La reforma incluirá el vallado metálico de la calle
La reforma incluirá el vallado metálico de la calle - ISABEL PERMUY

La nueva Gran Vía: bolardos contra atentados, fuentes y cámaras «espía»

El Ayuntamiento retrasó la licitación del contrato para añadir fuertes medidas de seguridad. Se instalarán elementos móviles en zonas clave

MadridActualizado:

La redacción del proyecto de la Gran Vía y su licitación se retrasaron por los atentados terroristas de Barcelona el pasado 17 de agosto. Tras los incidentes, al Área de Salud, Seguridad y Emergencias que dirge Javier Barbero le urgía reforzar las medidas de seguridad con la inclusión de nuevos bolardos y mobiliario especial para salvaguardar a los ciudadanos frente a la demencia de un arrollamiento masivo. La nueva Gran Vía se rendirá al peatón no solo para concederle mayor protagonismo en su espacio, sino para blindar su seguridad y cubrir los puntos flacos que actualmente tiene en caso de ataque. Así lo confirman desde las Áreas de Seguridad y Desarrollo Urbano Sostenible y se extrae del contrato para reformar la vía centenaria que se ha hecho público esta semana.

La licitación, que culmina el 28 de noviembre, incluye la adquisición de vallado metálico, 177 bolardos y/u horquillas y otros 15 bolardos especiales valorados, cada uno de estos últimos, en 400 euros. Son dispositivos móviles que ha solicitado la Policía Municipal. Además, jardineras colgantes de grandes dimensiones se colocarán también a modo de barrera en determinados puntos clave como la plaza del Callao y otras esquinas en cruces de calles.
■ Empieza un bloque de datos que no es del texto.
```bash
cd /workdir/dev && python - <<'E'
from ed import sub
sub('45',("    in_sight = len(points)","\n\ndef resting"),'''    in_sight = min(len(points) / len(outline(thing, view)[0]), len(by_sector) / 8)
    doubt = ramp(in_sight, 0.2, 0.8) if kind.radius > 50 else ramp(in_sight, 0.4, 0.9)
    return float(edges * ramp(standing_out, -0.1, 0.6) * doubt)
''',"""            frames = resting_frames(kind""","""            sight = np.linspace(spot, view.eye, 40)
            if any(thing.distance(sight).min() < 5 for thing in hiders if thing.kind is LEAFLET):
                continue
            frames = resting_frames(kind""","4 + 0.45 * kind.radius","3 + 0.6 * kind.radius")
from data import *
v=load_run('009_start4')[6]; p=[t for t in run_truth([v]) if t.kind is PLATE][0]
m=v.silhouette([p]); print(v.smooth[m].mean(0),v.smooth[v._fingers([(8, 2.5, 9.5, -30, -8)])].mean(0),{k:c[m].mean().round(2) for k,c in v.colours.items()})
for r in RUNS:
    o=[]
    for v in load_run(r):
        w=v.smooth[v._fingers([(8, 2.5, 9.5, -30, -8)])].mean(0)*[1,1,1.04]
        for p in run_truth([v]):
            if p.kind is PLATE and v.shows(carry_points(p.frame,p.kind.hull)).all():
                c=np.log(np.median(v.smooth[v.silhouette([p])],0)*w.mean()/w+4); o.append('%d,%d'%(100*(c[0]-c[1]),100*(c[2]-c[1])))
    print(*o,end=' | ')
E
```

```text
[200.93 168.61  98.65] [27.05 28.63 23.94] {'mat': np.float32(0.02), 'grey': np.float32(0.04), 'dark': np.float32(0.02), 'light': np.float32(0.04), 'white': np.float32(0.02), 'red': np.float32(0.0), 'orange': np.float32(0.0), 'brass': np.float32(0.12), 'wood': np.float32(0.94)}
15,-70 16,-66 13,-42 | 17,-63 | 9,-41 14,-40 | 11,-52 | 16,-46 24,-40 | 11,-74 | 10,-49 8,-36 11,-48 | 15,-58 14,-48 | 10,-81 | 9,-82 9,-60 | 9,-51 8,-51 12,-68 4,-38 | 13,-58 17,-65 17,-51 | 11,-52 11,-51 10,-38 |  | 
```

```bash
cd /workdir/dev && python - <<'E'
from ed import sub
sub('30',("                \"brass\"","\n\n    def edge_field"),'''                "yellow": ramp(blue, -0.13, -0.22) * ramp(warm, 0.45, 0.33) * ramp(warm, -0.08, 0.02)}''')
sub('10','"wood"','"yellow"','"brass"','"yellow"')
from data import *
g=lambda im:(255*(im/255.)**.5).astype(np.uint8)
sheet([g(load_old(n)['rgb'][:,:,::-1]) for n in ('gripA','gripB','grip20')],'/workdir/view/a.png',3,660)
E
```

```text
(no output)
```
El director de la Policía Municipal, Andrés Serrano, y el coordinador de Seguridad del Ayuntamiento, Daniel Vázquez Llorens, se encargan del diseño de implantación de todos los elementos de seguridad móviles y fijos. Algunos ya vienen establecidos en los planos del contrato, pero son exclusivamente los concernientes a los establecidos por el Área de Medio Ambiente y Movilidad.

La APR «más intuitiva»

La obra de la Gran Vía la dejará a punto para formar parte de la gran Área de Prioridad Residencial que pretende poner en funcionamiento el Gobierno de Manuela Carmena a partir del verano. Ahora Madrid la llama la Zona de Cero Emisiones, que convertirá todo el centro en espacio acotado a vecinos, transporte público y vehículos autorizados. Por ello, el contrato de la Gran Vía incluye la instalación de detectores de vehículos para fichar a todos los coches que accedan a su interior, así como las velocidades medias, la intensidad de tráfico y el porcentaje de ocupación, entre otros datos. «Será la APR más intuitiva de las existentes para evitar que el conductor sea sancionado», afirman desde el Ayuntamiento.

Una tetris de 4.500 euros

Otra de las novedades que incluye los pliegos del contrato de remodelación es la incorporación de tres fuentes de agua potable con dos pilas cada una de ellas. Será la primera vez que esta arteria de la capital incorpore este elemento urbano. Se colocarán en la plaza del Callao, en la Red de San Luis (Montera) y en la plaza de Metrópolis, configuradas las tres como zonas estanciales. Cada una de las fuentes, diseñada como pieza de tetris de granito, costará 4.500 euros, con la instalación incluida.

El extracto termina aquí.